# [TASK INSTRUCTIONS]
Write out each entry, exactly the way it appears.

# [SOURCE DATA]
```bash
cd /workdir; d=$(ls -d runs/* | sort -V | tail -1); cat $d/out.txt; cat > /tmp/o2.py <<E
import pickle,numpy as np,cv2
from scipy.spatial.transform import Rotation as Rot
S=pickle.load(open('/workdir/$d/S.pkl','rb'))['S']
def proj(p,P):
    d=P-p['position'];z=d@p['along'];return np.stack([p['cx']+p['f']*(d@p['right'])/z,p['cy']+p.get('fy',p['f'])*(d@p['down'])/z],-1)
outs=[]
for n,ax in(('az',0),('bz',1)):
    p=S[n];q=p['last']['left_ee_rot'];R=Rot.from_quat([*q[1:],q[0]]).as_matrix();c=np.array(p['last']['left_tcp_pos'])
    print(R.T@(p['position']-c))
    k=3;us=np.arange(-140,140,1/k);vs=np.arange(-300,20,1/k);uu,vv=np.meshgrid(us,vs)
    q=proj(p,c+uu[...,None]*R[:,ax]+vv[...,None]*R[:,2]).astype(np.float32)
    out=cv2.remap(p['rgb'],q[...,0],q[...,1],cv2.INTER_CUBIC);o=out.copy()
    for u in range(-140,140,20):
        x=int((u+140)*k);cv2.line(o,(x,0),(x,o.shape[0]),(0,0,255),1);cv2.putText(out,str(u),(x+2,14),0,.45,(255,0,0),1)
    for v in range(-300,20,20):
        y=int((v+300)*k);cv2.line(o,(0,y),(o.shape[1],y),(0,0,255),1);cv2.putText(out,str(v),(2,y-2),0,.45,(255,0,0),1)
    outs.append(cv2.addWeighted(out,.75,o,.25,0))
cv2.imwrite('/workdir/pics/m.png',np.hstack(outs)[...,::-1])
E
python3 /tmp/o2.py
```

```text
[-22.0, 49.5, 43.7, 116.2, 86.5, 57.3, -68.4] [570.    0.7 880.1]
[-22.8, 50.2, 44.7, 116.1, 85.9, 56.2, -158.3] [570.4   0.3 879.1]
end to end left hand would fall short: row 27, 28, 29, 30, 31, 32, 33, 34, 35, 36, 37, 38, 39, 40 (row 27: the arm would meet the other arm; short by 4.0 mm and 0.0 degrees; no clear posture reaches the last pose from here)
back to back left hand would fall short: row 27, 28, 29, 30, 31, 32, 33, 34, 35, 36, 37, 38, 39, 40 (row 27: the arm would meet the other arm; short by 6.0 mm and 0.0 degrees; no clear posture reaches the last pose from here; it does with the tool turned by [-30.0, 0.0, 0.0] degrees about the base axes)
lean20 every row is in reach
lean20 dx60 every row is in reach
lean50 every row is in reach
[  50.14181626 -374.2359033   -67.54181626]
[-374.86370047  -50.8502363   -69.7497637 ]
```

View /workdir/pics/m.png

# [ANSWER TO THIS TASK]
```bash
cd /workdir; d=$(ls -d runs/* | sort -V | tail -1); cat $d/out.txt; cat > /tmp/o2.py <<E
import pickle,numpy as np,cv2
from scipy.spatial.transform import Rotation as Rot
S=pickle.load(open('/workdir/$d/S.pkl','rb'))['S']
def proj(p,P):
    d=P-p['position'];z=d@p['along'];return np.stack([p['cx']+p['f']*(d@p['right'])/z,p['cy']+p.get('fy',p['f'])*(d@p['down'])/z],-1)
outs=[]
for n,ax in(('az',0),('bz',1)):
    p=S[n];q=p['last']['left_ee_rot'];R=Rot.from_quat([*q[1:],q[0]]).as_matrix();c=np.array(p['last']['left_tcp_pos'])
    print(R.T@(p['position']-c))
    k=3;us=np.arange(-140,140,1/k);vs=np.arange(-300,20,1/k);uu,vv=np.meshgrid(us,vs)
    q=proj(p,c+uu[...,None]*R[:,ax]+vv[...,None]*R[:,2]).astype(np.float32)
    out=cv2.remap(p['rgb'],q[...,0],q[...,1],cv2.INTER_CUBIC);o=out.copy()
    for u in range(-140,140,20):
        x=int((u+140)*k);cv2.line(o,(x,0),(x,o.shape[0]),(0,0,255),1);cv2.putText(out,str(u),(x+2,14),0,.45,(255,0,0),1)
    for v in range(-300,20,20):
        y=int((v+300)*k);cv2.line(o,(0,y),(o.shape[1],y),(0,0,255),1);cv2.putText(out,str(v),(2,y-2),0,.45,(255,0,0),1)
    outs.append(cv2.addWeighted(out,.75,o,.25,0))
cv2.imwrite('/workdir/pics/m.png',np.hstack(outs)[...,::-1])
E
python3 /tmp/o2.py
```

```text
[-22.0, 49.5, 43.7, 116.2, 86.5, 57.3, -68.4] [570.    0.7 880.1]
[-22.8, 50.2, 44.7, 116.1, 85.9, 56.2, -158.3] [570.4   0.3 879.1]
end to end left hand would fall short: row 27, 28, 29, 30, 31, 32, 33, 34, 35, 36, 37, 38, 39, 40 (row 27: the arm would meet the other arm; short by 4.0 mm and 0.0 degrees; no clear posture reaches the last pose from here)
back to back left hand would fall short: row 27, 28, 29, 30, 31, 32, 33, 34, 35, 36, 37, 38, 39, 40 (row 27: the arm would meet the other arm; short by 6.0 mm and 0.0 degrees; no clear posture reaches the last pose from here; it does with the tool turned by [-30.0, 0.0, 0.0] degrees about the base axes)
lean20 every row is in reach
lean20 dx60 every row is in reach
lean50 every row is in reach
[  50.14181626 -374.2359033   -67.54181626]
[-374.86370047  -50.8502363   -69.7497637 ]
```

View /workdir/pics/m.png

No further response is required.